All five reserves in the Tamil Nadu are managed well, according to the National Tiger Conservation Authority’s fifth cycle of the Management Effectiveness Evaluation for 2022; forest officials say areas that need to be improved will be identified shortly

Updated - April 11, 2023 11:35 pm IST

Published - April 10, 2023 09:41 pm IST - CHENNAI

Anamalai Tiger Reserve also saw an increase in its tourism revenue from ₹3.5 crore to ₹6 crore. Photo: File

Anamalai Tiger Reserve also saw an increase in its tourism revenue from ₹3.5 crore to ₹6 crore. Photo: File | Photo Credit: M. PERIASAMY

All the five tiger reserves in Tamil Nadu are managed well as per the National Tiger Conservation Authority’s (NTCA) fifth cycle of the Management Effectiveness Evaluation (MEE) for 2022. The Anamalai Tiger Reserve (ATR) and the Mudumalai Tiger Reserve (MTR) ranked fifth and eighth among the 51 tiger reserves in the country, besides improving their ranking from ‘very good’ to ‘excellent’. The two are among the 12 tiger reserves in the ‘excellent’ category.

While ATR bagged an MEE score of 91.67%, MTR got 90.15%. The Sathyamangalam Tiger Reserve (STR) and the Kalakkad and Mundanthurai Tiger Reserve (KMTR) continued to be in the ‘very good’ category, scoring 84.85% and 83.33% respectively. The Srivilliputhur-Megamalai Tiger Reserve, which underwent its first MEE assessment after being declared a tiger reserve in 2021, scored 60.94% and was adjudged to be ‘good’.

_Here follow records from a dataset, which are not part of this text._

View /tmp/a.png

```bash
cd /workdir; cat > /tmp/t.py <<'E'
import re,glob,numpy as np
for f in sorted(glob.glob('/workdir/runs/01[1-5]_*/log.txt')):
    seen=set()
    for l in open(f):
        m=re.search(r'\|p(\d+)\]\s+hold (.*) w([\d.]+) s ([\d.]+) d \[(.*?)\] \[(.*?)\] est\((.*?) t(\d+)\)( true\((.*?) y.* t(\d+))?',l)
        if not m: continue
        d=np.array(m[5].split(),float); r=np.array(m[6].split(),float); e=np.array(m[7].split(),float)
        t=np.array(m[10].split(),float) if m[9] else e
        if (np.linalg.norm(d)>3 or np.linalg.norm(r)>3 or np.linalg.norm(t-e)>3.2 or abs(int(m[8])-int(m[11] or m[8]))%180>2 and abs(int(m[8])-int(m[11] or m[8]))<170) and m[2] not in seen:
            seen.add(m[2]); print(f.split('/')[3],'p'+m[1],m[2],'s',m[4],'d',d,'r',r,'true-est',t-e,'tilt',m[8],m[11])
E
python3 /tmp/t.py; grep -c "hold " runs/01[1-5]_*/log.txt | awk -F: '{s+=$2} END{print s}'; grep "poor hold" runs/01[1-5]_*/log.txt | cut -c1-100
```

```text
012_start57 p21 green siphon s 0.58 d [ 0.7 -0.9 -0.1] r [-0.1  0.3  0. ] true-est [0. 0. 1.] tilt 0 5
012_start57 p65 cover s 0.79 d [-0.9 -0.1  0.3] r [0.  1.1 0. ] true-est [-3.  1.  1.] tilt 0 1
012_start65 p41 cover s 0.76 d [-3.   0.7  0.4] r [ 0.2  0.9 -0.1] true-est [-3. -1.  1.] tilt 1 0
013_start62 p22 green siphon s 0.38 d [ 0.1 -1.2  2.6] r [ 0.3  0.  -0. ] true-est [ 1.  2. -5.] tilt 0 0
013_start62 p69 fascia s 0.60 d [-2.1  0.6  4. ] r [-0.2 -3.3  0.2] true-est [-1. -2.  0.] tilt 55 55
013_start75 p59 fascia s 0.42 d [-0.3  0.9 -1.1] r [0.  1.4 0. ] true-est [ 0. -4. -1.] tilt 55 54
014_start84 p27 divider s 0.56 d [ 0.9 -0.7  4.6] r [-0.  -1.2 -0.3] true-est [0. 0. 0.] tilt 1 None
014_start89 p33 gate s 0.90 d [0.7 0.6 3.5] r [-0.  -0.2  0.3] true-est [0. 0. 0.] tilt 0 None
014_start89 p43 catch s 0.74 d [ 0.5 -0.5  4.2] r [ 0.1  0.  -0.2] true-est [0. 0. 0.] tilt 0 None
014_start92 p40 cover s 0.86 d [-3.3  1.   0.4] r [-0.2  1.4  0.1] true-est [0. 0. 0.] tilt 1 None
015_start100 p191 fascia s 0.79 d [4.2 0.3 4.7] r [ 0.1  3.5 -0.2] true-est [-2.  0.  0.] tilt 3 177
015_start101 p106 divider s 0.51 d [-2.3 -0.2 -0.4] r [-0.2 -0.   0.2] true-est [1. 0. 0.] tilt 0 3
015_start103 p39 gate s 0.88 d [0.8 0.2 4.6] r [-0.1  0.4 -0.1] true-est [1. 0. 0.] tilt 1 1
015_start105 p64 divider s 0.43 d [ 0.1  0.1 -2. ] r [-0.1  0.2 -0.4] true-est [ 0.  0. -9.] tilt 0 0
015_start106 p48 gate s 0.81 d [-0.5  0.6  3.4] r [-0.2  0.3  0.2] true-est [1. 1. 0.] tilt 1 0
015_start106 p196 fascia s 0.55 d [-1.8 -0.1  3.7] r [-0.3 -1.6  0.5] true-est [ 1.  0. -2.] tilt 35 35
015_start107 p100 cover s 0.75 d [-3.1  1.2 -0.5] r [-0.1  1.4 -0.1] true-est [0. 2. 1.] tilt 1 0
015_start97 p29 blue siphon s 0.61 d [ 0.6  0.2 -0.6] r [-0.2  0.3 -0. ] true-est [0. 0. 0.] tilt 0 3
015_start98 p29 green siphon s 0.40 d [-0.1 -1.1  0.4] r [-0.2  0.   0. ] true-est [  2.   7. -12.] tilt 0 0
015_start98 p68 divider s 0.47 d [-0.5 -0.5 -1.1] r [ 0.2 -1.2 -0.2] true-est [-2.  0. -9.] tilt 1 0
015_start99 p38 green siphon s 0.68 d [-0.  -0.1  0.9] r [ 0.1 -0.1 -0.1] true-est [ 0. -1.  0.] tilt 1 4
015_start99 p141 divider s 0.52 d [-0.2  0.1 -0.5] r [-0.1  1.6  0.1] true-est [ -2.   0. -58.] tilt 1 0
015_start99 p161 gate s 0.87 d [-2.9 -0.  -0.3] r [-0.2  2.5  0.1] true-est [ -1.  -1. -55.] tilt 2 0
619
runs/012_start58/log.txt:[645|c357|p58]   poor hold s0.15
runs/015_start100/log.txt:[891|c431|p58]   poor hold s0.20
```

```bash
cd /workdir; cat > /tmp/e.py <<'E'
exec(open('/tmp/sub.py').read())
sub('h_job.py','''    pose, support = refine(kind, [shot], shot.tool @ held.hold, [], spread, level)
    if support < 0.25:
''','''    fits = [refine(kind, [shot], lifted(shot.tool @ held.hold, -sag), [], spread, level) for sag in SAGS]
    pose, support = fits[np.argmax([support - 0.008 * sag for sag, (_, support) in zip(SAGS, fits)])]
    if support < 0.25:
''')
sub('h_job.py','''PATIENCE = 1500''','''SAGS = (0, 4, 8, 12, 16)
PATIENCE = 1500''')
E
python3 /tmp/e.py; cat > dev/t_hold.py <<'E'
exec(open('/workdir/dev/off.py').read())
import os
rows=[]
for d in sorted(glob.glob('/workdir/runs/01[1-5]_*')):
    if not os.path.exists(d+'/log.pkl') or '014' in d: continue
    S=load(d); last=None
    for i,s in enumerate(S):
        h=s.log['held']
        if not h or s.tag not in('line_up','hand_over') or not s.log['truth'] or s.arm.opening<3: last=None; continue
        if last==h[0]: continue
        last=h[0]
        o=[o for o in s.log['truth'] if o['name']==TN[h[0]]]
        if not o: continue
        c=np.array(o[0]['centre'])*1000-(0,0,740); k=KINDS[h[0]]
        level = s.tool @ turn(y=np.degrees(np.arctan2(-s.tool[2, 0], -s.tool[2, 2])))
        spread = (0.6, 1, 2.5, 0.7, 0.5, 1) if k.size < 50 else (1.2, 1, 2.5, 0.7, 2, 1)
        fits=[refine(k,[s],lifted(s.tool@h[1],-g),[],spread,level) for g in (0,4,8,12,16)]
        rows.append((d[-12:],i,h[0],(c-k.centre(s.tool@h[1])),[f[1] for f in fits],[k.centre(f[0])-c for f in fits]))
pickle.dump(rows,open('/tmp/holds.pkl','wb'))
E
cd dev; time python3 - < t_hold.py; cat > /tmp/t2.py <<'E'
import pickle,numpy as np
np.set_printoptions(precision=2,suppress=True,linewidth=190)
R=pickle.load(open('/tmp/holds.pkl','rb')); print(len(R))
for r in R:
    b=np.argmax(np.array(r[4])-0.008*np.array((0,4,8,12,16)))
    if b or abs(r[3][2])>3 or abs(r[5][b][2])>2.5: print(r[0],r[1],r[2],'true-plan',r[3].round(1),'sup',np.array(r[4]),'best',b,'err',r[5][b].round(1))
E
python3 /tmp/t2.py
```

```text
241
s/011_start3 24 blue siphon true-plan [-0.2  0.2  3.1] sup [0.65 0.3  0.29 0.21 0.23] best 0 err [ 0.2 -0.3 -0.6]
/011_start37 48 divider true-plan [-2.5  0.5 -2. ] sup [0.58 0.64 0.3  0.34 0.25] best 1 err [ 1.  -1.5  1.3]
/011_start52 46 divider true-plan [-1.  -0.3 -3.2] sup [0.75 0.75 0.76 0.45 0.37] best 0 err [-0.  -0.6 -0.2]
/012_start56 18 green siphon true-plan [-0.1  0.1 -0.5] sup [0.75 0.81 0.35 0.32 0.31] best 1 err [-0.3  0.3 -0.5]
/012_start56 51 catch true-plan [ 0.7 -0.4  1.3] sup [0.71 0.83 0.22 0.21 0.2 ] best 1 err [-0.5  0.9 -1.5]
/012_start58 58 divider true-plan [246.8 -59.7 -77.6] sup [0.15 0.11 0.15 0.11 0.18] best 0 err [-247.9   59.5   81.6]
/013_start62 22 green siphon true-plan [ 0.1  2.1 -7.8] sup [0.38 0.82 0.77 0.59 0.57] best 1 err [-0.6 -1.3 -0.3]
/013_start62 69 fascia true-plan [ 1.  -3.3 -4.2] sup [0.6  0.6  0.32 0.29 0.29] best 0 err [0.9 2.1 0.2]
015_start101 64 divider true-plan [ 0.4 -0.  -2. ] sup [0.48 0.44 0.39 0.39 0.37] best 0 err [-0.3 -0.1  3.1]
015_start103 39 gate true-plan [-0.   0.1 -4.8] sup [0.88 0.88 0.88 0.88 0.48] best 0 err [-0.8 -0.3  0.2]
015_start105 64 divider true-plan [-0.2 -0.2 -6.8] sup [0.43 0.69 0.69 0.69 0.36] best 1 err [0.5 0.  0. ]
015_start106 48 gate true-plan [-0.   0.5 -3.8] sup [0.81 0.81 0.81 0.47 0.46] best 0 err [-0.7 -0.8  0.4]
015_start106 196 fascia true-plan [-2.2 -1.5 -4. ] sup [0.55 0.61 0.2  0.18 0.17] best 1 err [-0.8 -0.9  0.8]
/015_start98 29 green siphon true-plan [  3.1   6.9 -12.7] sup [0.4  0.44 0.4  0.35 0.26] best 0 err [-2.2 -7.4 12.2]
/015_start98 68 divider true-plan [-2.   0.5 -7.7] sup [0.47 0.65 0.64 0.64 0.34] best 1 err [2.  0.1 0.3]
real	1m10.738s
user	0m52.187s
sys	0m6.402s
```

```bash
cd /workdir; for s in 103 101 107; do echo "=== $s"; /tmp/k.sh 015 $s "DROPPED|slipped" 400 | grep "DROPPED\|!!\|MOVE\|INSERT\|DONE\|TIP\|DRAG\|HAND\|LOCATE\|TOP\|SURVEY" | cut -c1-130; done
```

The MEE exercise was carried out based on the framework by the International Union for Conservation of Nature (IUCN) through six assessment elements – context, planning, input, process, output and outcomes.

ATR Field Director S. Ramasubramanian said the tiger reserve carried out various outreach programmes during the assessment period, including hornbill festivals and jumbo trials, to impart knowledge on key species and their conservation. A state-of-the-art interpretation centre was also opened.

“With regard to field work, the staff clocked more than 10 km of patrols in their given area daily and made the entries in the M-STrIPES (Monitoring System for Tiger-Intensive Protection and Ecological Status) app, an NTCA tool. No fire was reported in the tiger reserve last year. ATR successfully involved indigenous people in conservation activities, which also offered them livelihood opportunities. The elephant camp of the tiger reserve is well managed and the mahouts bagged the ‘Gaj Gaurav Award’ instituted by the Ministry of Environment, Forest and Climate Change,” he said. ATR also saw an increase in the tourism revenue from ₹3.5 crore to ₹6 crore.

MTR Field Director D. Venkatesh said the jump in the raking was an outcome of various effective conservation practices being followed in the tiger reserve. “MTR scored 50 out of 50 for ‘outcomes’, one of the six elements for the assessment, he said.

A full-fledged exercise will be conducted to identify areas that need to be improved once the detailed figures for each tiger reserve are released, said Chief Wildlife Warden Srinivas Reddy. “STR has improved the score, but it has still retained the ‘very good’ category. Only KMTR has held on to its score. We’ll look into it when the score for each criteria is released,” he said.

“Our aim is to bring all tiger reserves in the State into the ‘excellent’ category. This [the score] is relative grading. All tiger reserves strive to improve, and our improvement has to be little more than theirs to emerge in the top,” Mr. Reddy added.